Breathlessly gushing about her appearances with Today’s Matt Lauer , Neil Cavuto on Fox and NPR’s Morning Edition, her press shop offered this dreck –

Meg has been doing a series of interviews over the past few days, and doing a great job explaining how she will be a different kind of leader for California

– apparently utterly oblivious to the irony that she’s explaining what a swell leader she’d be to REPORTERS WHO ARE NOT IN CALIFORNIA.

Breaking news: 150 days and counting since Calbuzz extended its dinner invite to eMeg.

What difference does it make what he says? Ben Smith at Politico got into an interesting beef with Senator John Cornyn, who accused the journo of being “blatantly unethical” after Smith posted a press release the Texas Republican put out commenting on Obama’s speech – hours before it was given.

I understand why Cornyn and his office are unhappy about the item and that they intended the early release as a convenience. I respectfully disagree on both the news value and the ethics. My blog item didn’t suggest that the mild deception in which his office was asking reporters to participate was some kind of major crime. It was just an opportunity to lift the curtain on a bit of Washington artifice and cast a little light on the way the parties actually interact.
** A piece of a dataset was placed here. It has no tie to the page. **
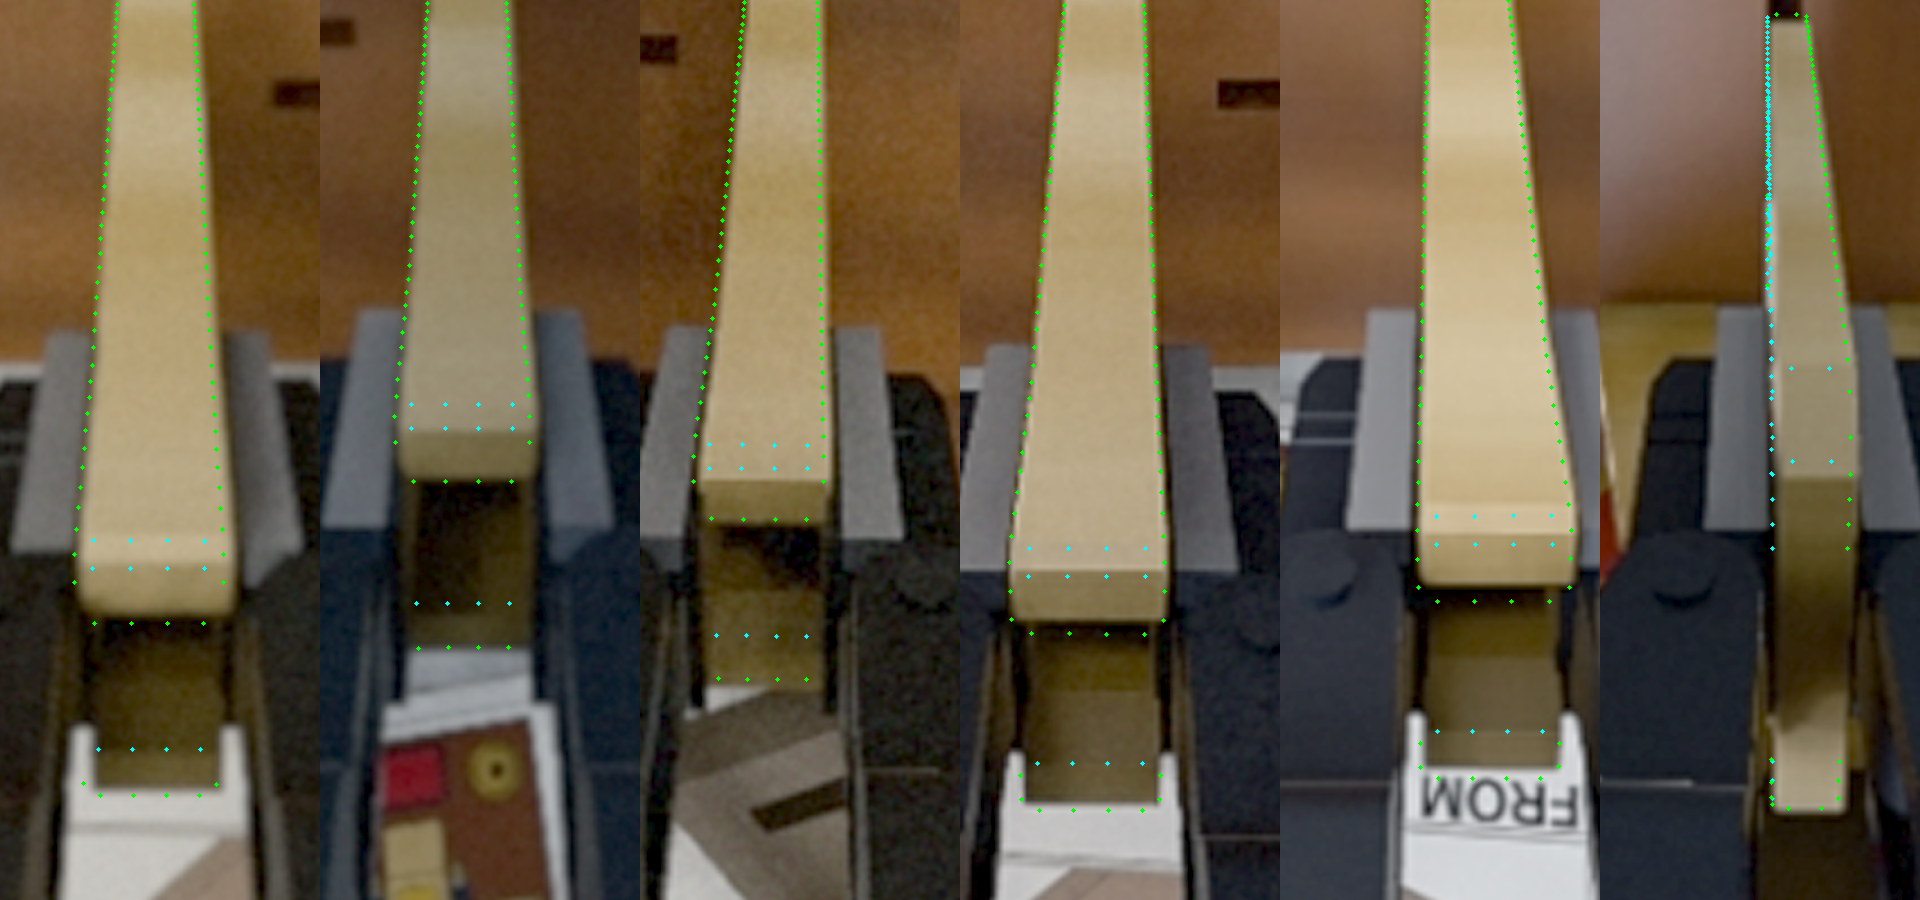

And traditional ground rules, which I’ve been clear about in the past, are that you can’t put something off the record or under embargo without a reporter’s consent.

Amen, brother.

Hurricane anticipation: Cornyn wasn’t the only one to engage in a little crystal ball gazing about the speech. Carly Fiorina opined that Obama was offering “gimmicks, not real solutions” in the speech nearly seven hours before Obama started talking.

“Carly on anticipated SOTU content,” read a release eblasted by her campaign at 11:07 a.m (PDT), recounting her interview with some radio windbag from San Diego. A mere eight hours and 34 minutes later, iCarly shared her thoughts on the actual speech on You Tube.

She said that Obama had offered “gimmicks, not real solutions.”

(Memo to Carly handlers: You really should let her know not to keep looking down at the script when she’s on camera, which makes her look, um, kinda shifty. Also: that buzz cut is looking a little poofy around the ears, no? We’re just sayin’).

This just in: Sarah Palin has arrived to help with the relief effort in Tahiti.